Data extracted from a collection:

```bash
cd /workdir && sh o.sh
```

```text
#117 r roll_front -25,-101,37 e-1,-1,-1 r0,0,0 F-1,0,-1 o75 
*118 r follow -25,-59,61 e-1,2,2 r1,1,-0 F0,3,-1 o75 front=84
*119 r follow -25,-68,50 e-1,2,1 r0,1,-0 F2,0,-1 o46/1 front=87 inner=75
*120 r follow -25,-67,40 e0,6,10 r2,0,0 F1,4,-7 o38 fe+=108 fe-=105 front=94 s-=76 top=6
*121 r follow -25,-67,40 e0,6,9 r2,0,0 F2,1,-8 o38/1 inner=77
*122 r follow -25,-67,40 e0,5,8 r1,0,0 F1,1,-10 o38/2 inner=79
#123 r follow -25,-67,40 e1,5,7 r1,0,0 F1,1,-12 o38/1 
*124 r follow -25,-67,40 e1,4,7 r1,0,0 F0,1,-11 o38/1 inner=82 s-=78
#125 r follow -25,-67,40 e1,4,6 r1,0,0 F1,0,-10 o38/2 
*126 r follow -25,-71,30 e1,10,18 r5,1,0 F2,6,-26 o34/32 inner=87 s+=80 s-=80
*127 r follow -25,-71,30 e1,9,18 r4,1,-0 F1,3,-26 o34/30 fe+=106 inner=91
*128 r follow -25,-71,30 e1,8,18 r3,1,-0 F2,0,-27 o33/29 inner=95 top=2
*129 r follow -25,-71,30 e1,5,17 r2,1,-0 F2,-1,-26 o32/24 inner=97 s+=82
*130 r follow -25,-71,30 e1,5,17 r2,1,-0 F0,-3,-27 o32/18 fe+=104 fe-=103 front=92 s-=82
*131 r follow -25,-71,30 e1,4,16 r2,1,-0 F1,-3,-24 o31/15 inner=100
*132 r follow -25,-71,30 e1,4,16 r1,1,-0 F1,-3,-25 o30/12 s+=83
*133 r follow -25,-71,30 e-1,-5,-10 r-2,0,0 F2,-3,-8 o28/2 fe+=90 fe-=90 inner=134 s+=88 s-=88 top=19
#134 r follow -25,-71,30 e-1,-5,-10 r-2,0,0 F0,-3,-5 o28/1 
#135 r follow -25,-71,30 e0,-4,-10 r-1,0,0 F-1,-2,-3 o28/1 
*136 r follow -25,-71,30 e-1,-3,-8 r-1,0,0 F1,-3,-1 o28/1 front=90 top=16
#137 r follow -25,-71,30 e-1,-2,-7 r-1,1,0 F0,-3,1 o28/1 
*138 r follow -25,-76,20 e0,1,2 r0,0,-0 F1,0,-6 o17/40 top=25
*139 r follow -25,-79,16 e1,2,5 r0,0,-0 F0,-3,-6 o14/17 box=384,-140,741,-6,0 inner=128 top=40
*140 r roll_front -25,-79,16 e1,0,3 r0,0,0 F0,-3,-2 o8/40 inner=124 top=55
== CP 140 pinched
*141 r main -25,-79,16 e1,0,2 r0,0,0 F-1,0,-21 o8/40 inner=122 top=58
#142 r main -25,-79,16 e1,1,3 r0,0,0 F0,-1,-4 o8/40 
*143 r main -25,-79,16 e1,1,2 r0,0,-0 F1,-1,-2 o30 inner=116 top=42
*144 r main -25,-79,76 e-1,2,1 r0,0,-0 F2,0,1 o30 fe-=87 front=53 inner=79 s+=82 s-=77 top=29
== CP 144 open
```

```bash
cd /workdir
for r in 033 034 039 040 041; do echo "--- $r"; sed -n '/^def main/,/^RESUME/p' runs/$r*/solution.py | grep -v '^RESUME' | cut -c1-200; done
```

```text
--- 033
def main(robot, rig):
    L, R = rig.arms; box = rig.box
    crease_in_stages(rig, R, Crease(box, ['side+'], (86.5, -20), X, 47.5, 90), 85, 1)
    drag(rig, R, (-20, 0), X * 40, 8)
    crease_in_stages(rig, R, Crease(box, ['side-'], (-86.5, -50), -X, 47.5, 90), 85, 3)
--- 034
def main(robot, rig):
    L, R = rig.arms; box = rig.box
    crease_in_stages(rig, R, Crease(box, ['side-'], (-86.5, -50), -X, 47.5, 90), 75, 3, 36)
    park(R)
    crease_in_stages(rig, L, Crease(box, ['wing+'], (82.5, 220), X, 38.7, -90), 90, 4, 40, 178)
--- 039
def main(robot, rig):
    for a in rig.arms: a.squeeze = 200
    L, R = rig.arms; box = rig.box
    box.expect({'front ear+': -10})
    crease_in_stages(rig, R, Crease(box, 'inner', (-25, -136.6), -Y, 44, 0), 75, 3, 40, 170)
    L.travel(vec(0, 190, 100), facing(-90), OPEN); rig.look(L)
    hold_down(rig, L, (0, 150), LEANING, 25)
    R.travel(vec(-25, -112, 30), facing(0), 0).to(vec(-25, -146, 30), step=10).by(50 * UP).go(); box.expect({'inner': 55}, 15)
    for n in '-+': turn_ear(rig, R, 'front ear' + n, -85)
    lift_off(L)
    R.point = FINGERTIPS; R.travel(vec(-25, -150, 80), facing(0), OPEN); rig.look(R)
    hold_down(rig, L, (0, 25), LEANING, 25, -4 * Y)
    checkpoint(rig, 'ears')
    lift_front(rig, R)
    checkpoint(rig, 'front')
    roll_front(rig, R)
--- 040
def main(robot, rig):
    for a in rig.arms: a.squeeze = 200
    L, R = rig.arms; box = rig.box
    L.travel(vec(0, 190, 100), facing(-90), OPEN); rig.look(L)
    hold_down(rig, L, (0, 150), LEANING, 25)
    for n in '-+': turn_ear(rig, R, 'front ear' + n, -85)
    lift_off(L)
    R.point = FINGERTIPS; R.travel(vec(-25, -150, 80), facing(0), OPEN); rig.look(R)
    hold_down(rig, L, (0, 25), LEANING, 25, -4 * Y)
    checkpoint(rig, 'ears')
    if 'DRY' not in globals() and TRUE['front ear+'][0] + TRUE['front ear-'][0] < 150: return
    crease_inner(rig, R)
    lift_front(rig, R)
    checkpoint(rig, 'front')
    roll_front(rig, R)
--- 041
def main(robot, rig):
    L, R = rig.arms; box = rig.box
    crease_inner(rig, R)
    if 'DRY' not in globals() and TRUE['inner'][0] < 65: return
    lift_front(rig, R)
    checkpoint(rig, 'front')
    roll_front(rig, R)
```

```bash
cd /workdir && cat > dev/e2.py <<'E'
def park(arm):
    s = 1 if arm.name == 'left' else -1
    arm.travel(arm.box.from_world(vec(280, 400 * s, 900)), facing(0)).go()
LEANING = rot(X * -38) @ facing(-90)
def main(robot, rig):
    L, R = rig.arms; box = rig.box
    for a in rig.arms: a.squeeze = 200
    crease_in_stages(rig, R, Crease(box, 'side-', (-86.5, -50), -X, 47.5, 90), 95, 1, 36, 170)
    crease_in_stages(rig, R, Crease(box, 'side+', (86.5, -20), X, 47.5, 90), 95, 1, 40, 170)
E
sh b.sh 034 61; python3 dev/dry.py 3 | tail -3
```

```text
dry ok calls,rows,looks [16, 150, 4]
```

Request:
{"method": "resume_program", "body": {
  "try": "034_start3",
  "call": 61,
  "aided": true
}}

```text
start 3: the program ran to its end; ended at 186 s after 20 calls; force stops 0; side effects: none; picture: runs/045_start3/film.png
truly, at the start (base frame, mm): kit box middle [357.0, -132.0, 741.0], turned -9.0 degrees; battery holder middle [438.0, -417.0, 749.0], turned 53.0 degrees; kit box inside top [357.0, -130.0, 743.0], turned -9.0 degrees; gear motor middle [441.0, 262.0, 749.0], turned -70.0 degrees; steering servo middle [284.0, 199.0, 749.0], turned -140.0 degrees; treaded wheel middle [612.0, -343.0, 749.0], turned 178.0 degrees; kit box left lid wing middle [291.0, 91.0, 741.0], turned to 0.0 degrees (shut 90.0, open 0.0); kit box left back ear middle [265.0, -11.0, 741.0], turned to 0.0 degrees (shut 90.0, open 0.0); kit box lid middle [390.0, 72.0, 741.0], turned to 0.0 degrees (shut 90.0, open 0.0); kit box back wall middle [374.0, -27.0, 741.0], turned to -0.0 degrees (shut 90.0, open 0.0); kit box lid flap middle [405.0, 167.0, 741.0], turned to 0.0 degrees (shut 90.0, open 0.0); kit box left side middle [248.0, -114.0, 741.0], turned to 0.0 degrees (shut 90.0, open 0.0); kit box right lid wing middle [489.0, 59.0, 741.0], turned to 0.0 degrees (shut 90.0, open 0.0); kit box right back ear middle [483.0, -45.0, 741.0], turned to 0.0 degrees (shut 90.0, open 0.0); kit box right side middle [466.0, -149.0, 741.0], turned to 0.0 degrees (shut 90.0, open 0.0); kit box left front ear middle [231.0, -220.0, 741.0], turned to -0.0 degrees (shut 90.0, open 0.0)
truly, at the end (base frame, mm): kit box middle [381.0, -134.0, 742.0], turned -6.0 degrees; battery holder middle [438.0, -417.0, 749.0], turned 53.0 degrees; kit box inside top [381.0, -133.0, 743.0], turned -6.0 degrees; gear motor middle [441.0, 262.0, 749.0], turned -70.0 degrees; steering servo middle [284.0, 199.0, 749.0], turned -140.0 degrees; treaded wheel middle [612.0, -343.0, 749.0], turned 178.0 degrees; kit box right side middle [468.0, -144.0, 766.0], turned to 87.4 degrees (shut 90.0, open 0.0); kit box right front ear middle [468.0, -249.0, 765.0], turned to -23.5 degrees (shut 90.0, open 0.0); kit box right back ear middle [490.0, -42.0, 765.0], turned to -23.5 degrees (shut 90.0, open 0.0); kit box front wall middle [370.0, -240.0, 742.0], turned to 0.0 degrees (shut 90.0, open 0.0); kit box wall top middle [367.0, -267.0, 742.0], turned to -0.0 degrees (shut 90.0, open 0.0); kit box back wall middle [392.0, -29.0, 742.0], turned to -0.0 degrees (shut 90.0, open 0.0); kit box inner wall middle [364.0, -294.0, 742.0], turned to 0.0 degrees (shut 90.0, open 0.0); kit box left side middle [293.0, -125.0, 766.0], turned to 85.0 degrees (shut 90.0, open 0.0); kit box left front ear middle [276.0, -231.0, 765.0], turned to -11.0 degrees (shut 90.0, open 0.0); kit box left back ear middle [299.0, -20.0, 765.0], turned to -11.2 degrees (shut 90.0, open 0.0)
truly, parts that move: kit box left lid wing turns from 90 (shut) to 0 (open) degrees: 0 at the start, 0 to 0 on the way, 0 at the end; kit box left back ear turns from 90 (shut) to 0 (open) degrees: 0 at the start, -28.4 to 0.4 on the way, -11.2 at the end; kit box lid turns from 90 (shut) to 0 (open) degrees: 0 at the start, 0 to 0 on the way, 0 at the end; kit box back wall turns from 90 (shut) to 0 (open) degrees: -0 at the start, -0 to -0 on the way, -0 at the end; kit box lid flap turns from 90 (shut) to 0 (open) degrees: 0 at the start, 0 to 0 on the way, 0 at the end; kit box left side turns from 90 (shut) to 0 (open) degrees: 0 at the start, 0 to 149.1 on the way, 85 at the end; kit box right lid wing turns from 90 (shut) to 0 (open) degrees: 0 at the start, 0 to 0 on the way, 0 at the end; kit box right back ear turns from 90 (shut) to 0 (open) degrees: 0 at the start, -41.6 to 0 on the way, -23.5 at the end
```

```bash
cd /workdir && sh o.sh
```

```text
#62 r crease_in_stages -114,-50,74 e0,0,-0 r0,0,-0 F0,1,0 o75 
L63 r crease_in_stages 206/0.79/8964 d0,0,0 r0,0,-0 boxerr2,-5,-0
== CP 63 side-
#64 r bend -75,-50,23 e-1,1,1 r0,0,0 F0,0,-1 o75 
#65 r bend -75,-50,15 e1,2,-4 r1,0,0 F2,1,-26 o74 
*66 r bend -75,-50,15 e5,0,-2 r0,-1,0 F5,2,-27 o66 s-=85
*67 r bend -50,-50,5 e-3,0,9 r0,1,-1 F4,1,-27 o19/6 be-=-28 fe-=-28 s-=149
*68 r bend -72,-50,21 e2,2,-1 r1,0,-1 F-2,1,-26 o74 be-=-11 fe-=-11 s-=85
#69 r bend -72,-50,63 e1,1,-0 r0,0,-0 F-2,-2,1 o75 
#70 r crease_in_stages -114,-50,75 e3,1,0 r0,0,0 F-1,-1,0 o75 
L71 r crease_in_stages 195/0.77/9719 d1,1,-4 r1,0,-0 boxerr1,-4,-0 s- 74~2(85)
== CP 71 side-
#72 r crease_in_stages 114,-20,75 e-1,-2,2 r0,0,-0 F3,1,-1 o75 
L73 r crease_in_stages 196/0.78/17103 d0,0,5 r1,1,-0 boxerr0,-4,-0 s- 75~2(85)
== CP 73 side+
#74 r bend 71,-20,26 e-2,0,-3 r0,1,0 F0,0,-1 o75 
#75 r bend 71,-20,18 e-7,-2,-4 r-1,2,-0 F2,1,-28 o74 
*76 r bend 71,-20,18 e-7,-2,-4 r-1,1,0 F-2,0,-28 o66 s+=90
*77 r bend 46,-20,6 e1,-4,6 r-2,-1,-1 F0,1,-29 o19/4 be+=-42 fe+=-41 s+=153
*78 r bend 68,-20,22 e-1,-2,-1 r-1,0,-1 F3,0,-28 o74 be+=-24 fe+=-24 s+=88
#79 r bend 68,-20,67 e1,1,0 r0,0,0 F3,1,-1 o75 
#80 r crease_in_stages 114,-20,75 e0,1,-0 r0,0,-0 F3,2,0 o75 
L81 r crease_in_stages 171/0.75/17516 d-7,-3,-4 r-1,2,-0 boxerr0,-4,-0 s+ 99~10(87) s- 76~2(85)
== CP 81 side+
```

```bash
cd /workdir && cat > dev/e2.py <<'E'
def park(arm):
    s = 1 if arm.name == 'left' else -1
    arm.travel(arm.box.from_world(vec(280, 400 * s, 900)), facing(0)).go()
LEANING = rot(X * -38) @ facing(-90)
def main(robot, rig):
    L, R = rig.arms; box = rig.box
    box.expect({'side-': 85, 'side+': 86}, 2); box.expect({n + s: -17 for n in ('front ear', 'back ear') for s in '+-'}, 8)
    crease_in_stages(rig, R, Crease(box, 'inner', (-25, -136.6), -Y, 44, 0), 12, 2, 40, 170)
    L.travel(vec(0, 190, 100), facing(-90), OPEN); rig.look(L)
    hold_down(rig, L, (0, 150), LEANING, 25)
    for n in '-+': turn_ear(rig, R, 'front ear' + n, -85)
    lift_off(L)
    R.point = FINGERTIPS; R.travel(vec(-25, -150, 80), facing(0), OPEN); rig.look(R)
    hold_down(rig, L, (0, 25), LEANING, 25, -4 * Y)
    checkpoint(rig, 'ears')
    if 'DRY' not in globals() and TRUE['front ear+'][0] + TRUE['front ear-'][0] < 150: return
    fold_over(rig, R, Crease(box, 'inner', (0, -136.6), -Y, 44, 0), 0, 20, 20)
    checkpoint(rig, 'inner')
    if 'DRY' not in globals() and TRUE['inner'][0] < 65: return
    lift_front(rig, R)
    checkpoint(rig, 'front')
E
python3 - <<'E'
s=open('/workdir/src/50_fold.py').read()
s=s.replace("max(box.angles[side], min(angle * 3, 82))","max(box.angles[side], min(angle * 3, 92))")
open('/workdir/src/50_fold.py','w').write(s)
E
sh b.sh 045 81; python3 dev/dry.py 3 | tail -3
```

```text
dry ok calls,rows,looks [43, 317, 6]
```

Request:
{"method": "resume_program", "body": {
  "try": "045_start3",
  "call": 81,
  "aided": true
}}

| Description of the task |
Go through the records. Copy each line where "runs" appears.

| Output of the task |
for r in 033 034 039 040 041; do echo "--- $r"; sed -n '/^def main/,/^RESUME/p' runs/$r*/solution.py | grep -v '^RESUME' | cut -c1-200; done
start 3: the program ran to its end; ended at 186 s after 20 calls; force stops 0; side effects: none; picture: runs/045_start3/film.png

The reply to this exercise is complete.